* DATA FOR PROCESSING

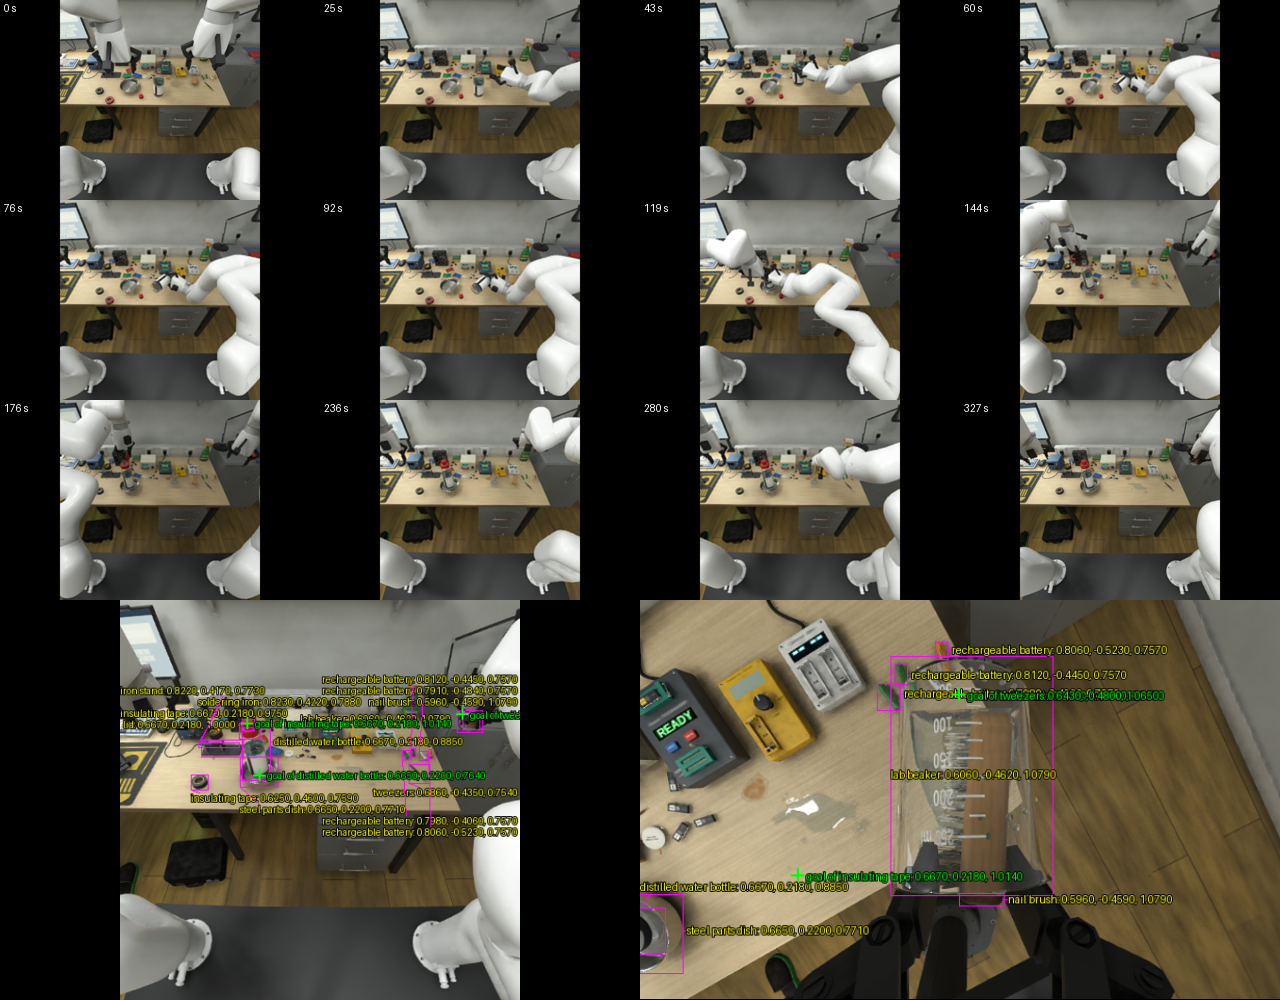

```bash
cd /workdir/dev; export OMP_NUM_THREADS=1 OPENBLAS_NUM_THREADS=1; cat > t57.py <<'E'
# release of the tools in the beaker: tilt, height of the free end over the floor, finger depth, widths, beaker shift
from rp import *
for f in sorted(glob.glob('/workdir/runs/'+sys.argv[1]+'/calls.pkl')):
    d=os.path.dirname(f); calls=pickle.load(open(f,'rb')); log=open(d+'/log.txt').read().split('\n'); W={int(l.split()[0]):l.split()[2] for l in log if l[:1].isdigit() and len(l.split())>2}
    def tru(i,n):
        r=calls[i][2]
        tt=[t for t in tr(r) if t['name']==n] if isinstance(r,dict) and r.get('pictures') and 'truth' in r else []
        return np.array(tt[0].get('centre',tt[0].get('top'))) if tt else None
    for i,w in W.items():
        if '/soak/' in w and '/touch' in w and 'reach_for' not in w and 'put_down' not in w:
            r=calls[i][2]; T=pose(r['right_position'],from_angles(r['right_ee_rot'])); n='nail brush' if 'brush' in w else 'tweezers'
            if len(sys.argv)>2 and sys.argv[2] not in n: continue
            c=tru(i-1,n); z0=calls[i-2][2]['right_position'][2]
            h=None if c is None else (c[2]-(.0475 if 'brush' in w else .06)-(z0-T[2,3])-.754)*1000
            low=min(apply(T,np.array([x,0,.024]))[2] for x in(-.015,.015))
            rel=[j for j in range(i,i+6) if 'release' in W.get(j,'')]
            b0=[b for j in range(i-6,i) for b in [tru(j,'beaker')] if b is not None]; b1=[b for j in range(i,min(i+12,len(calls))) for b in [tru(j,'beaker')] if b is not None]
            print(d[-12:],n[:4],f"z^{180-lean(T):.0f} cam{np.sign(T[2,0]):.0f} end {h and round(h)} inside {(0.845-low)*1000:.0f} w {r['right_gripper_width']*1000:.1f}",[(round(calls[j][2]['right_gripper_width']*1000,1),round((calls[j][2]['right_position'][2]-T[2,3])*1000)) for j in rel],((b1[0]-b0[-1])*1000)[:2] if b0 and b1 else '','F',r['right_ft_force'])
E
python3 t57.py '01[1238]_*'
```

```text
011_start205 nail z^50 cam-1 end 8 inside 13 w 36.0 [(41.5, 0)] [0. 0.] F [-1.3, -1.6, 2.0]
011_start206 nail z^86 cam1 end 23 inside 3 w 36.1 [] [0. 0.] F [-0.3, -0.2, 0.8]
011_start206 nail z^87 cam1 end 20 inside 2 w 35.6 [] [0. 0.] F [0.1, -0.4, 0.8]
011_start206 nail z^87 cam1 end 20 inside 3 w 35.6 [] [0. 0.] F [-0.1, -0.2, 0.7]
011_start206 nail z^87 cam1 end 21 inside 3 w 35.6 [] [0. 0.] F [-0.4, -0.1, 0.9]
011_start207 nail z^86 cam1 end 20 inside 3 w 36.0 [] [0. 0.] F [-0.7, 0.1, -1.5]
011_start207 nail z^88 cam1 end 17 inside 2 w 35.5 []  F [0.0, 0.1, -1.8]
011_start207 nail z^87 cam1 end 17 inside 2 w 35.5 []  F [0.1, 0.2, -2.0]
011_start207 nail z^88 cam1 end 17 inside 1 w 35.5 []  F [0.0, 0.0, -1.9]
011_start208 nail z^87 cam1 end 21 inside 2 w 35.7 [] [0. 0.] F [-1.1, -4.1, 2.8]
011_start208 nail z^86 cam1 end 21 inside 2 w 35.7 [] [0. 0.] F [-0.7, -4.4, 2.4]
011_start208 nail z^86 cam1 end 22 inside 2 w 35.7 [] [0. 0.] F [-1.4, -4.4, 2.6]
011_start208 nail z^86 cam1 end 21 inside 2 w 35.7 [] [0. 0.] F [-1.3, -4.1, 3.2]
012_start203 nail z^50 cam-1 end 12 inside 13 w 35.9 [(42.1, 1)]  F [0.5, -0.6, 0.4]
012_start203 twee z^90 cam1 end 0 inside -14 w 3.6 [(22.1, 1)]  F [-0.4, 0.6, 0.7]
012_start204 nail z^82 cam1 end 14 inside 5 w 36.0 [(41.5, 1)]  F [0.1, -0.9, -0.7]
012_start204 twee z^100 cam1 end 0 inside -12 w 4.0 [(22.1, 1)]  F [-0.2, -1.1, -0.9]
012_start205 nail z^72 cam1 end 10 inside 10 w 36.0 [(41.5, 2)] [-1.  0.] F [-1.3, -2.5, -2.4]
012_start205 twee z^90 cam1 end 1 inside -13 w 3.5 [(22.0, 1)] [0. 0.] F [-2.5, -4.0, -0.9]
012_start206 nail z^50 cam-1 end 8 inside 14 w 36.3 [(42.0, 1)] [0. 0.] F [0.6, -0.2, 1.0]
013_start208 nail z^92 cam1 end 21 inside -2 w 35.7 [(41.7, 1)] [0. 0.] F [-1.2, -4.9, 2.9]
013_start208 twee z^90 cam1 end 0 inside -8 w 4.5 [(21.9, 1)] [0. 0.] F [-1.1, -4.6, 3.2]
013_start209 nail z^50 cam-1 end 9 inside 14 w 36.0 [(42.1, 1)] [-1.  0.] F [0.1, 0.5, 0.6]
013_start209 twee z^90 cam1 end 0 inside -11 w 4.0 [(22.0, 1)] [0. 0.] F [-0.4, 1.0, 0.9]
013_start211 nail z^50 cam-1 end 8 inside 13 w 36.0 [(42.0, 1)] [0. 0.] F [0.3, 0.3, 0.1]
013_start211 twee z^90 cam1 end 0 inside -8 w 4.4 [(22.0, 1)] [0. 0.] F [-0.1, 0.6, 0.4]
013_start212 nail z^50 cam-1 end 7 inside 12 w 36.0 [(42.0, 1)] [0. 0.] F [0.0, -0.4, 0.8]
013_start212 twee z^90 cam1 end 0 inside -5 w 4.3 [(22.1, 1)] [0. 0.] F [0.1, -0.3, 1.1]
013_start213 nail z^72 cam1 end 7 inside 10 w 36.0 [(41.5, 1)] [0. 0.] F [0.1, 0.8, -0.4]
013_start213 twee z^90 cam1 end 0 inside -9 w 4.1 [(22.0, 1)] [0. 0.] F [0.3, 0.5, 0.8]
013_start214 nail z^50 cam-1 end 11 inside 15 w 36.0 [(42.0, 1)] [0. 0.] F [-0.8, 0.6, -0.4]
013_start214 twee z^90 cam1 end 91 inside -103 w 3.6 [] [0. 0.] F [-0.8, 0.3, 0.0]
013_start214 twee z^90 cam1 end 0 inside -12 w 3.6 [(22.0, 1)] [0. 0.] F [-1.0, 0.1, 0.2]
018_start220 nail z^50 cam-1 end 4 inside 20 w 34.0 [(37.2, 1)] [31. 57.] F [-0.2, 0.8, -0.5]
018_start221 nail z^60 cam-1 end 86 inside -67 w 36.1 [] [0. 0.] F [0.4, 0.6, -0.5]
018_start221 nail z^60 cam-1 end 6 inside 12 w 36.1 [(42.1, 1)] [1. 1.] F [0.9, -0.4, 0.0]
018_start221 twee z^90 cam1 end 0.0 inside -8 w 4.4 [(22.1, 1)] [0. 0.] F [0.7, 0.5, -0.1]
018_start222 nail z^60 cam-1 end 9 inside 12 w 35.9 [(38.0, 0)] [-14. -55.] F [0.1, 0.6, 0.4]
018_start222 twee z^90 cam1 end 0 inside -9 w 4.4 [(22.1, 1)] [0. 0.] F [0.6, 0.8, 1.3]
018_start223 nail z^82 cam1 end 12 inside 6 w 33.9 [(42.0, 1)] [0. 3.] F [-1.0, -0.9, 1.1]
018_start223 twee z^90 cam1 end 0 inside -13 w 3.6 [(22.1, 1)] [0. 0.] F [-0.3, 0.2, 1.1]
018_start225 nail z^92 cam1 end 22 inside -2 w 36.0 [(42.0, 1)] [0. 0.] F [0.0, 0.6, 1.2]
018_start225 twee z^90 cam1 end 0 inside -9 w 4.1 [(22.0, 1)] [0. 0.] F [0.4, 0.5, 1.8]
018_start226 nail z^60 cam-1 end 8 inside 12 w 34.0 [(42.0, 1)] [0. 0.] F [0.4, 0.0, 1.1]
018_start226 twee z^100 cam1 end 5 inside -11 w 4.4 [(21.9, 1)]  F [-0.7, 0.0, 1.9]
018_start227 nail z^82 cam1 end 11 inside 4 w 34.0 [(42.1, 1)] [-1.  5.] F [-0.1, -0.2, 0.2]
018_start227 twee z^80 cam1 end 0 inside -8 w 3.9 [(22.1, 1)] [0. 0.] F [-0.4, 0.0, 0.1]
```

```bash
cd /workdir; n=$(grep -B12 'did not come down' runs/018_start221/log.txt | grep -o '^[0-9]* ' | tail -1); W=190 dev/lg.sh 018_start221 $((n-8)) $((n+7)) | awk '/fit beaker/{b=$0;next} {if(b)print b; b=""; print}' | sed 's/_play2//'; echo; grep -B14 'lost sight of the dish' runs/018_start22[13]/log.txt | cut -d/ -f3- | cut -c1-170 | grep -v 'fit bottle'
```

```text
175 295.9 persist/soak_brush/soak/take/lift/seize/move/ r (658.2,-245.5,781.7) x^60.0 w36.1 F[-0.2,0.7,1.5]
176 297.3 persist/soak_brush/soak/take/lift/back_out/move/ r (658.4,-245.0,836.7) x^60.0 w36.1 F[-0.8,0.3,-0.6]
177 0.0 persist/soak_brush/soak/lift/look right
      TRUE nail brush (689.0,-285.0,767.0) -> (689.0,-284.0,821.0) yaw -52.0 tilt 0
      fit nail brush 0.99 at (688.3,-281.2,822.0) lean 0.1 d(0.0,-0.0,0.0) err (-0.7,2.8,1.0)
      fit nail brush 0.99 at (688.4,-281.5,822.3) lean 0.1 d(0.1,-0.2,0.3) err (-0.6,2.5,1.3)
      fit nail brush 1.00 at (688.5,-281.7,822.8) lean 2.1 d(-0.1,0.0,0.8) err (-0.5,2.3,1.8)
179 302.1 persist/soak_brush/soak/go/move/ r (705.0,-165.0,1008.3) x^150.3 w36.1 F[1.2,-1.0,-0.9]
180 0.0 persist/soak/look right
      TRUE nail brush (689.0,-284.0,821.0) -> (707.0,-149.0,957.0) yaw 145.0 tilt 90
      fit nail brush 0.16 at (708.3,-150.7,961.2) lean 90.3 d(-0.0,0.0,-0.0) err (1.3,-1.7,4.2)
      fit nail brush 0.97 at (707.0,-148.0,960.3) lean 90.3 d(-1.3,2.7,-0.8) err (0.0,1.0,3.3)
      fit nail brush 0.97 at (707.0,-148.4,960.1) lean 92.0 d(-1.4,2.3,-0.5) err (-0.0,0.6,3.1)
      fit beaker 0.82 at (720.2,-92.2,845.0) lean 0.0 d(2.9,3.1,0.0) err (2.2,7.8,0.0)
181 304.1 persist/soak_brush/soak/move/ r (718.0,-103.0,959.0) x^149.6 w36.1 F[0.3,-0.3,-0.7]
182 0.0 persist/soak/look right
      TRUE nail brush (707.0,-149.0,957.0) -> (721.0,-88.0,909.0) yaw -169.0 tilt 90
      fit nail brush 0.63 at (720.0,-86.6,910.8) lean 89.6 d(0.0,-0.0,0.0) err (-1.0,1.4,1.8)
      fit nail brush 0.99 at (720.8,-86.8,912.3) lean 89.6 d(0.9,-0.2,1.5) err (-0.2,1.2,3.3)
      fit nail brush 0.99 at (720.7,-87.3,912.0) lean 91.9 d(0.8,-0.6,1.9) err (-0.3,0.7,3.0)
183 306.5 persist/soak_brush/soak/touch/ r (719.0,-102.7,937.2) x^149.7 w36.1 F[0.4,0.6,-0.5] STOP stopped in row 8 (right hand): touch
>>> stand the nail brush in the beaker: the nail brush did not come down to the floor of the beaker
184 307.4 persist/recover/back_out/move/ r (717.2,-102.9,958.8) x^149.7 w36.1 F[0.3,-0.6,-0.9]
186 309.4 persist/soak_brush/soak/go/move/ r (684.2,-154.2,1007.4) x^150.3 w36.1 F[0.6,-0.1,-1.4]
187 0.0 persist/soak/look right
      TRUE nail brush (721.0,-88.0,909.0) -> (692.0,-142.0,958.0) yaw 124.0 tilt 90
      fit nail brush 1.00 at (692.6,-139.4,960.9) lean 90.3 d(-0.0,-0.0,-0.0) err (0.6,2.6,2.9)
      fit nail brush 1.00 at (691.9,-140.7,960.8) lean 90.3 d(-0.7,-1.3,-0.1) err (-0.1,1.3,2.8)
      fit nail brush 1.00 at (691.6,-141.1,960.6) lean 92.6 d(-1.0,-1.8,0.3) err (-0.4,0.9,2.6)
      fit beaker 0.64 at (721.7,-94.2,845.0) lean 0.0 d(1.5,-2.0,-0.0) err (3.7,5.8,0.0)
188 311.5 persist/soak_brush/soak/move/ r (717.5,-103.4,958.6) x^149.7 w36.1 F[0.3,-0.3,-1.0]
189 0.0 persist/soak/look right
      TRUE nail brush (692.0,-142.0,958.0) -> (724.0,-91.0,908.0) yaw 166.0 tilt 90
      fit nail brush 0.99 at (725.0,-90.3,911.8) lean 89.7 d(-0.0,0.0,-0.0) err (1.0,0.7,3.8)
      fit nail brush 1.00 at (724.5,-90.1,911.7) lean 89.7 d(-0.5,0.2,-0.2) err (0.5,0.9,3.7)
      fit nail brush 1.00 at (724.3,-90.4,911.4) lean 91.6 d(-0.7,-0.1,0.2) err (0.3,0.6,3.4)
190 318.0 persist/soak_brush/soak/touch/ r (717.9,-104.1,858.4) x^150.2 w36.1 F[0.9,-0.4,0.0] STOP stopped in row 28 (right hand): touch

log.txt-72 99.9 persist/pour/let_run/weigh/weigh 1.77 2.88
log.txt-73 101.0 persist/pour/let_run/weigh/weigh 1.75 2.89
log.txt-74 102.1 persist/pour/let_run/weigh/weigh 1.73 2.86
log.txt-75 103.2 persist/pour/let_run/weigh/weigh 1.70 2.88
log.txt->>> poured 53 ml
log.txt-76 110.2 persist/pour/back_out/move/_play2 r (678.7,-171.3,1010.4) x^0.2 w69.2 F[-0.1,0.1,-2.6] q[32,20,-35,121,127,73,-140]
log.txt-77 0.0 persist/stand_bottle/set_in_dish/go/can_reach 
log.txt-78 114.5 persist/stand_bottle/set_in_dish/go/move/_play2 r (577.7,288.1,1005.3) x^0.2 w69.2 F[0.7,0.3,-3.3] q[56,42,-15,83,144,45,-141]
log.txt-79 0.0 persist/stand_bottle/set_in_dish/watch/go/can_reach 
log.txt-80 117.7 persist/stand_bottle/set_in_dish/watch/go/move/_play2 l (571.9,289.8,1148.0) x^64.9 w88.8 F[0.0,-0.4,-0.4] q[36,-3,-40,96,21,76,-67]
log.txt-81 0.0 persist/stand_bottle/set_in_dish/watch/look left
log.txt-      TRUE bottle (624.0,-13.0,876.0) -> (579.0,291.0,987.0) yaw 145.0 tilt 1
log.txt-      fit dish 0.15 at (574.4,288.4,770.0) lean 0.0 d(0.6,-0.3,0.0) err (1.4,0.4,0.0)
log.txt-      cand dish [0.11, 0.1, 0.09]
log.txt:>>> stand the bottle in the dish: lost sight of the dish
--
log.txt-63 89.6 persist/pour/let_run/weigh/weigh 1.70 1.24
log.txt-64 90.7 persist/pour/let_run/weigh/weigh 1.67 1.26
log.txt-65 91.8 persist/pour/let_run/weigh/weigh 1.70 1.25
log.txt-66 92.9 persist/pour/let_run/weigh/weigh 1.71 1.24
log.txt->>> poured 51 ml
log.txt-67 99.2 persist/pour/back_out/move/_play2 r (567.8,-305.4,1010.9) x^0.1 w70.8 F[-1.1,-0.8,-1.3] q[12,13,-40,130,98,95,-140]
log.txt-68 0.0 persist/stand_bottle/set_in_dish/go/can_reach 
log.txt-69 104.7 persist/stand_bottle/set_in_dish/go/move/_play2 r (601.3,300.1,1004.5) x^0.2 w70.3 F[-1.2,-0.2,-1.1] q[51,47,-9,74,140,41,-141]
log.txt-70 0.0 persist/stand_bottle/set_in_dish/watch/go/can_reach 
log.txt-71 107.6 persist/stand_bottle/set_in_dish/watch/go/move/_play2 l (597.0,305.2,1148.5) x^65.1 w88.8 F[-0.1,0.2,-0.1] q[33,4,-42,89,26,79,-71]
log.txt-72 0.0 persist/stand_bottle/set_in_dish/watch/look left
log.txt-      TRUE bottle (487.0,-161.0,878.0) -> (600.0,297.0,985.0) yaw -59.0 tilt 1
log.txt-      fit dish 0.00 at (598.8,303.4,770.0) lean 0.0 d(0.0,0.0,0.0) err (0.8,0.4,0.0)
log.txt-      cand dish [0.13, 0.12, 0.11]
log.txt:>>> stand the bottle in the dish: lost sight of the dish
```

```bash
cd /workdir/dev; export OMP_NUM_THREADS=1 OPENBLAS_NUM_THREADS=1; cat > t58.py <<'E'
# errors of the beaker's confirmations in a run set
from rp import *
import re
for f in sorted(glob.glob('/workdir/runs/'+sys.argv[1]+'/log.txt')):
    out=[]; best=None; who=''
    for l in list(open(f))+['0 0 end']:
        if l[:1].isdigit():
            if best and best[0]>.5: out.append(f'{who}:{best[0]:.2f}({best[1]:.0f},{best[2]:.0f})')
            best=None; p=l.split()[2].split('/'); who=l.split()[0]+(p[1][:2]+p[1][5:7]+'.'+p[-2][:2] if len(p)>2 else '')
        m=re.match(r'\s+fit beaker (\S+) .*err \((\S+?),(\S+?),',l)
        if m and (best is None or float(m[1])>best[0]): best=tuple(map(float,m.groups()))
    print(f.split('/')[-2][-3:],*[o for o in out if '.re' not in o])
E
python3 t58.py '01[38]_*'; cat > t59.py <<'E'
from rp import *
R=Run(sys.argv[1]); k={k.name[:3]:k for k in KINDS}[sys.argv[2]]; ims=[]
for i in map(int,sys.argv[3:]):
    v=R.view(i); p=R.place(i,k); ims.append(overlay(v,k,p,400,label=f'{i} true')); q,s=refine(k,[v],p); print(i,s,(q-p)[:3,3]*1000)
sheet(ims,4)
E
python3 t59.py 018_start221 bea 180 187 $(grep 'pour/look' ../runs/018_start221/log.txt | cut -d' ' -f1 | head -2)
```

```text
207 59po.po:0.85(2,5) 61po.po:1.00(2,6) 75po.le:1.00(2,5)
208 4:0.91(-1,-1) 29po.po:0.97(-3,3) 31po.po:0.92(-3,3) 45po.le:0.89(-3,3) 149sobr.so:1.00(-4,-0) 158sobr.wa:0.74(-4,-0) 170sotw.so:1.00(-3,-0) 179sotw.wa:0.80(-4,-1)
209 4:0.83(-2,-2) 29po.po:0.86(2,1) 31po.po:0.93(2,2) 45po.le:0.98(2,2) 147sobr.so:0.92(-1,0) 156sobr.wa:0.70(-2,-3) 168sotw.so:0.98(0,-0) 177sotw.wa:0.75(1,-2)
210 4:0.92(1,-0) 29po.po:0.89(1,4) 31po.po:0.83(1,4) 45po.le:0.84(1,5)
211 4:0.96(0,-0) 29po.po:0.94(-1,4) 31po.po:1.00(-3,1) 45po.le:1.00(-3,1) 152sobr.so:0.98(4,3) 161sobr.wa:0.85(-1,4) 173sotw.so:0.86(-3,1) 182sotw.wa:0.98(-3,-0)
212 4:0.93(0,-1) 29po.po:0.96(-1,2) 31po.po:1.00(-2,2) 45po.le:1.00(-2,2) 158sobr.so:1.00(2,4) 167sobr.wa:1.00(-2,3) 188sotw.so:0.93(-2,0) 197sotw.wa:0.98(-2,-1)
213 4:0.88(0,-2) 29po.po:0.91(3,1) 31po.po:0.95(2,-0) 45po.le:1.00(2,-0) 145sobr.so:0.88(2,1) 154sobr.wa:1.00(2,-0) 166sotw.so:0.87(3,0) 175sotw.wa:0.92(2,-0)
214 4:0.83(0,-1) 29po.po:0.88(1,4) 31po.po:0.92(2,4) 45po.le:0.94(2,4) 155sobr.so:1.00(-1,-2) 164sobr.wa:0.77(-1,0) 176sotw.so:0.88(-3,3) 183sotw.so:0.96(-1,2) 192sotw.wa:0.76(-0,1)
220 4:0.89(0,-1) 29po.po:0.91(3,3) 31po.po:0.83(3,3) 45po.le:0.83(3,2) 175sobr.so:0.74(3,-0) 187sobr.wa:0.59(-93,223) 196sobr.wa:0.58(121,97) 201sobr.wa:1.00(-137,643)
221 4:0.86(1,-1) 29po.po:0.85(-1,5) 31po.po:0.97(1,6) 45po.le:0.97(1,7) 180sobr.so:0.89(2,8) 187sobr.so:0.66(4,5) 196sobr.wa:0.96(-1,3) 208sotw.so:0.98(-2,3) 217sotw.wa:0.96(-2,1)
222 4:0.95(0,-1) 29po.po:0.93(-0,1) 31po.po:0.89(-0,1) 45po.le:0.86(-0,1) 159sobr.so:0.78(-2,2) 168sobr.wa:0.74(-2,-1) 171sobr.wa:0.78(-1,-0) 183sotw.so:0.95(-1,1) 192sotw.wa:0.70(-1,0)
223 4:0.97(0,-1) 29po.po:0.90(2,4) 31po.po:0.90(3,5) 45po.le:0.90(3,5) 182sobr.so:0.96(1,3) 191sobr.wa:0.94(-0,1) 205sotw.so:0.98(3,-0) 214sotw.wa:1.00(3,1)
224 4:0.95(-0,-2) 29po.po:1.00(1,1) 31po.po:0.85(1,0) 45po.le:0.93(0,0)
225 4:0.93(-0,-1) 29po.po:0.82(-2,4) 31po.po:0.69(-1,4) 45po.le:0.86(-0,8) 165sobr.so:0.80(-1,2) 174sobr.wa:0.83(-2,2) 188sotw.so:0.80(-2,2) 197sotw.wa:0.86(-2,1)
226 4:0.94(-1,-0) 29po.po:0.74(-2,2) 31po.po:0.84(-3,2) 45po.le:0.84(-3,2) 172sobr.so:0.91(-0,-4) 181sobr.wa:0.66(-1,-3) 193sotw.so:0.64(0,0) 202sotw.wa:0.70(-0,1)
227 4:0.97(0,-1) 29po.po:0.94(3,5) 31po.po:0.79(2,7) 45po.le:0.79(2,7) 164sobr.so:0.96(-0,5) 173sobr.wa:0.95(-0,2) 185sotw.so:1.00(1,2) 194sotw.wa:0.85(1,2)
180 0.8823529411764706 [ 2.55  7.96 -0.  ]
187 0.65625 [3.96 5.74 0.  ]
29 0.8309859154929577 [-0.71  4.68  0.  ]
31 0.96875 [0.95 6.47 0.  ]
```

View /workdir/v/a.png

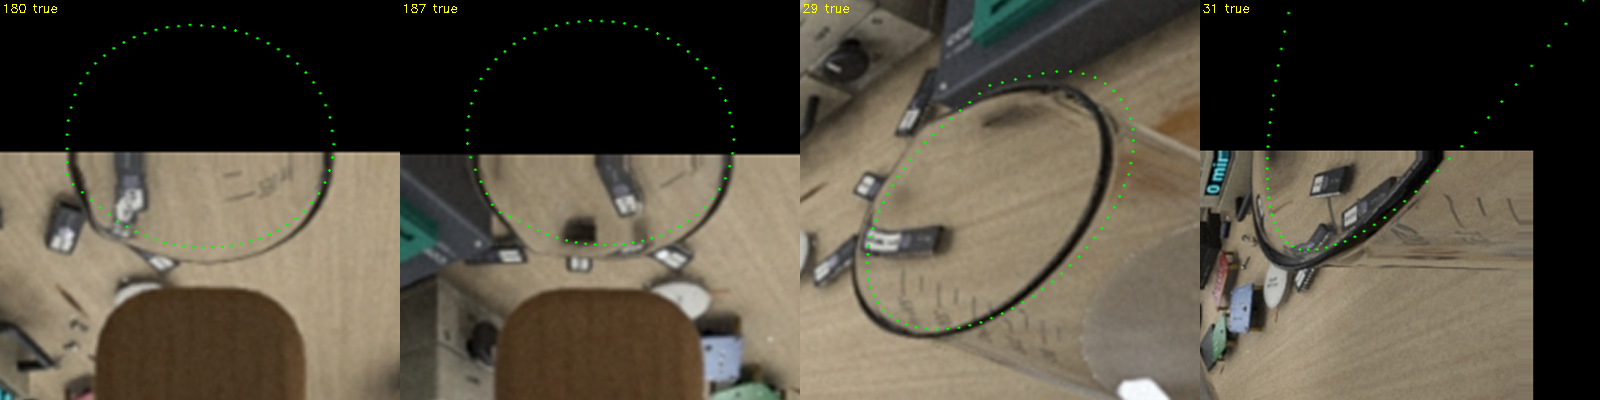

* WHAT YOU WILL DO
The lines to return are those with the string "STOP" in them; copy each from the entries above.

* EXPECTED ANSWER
183 306.5 persist/soak_brush/soak/touch/ r (719.0,-102.7,937.2) x^149.7 w36.1 F[0.4,0.6,-0.5] STOP stopped in row 8 (right hand): touch
190 318.0 persist/soak_brush/soak/touch/ r (717.9,-104.1,858.4) x^150.2 w36.1 F[0.9,-0.4,0.0] STOP stopped in row 28 (right hand): touch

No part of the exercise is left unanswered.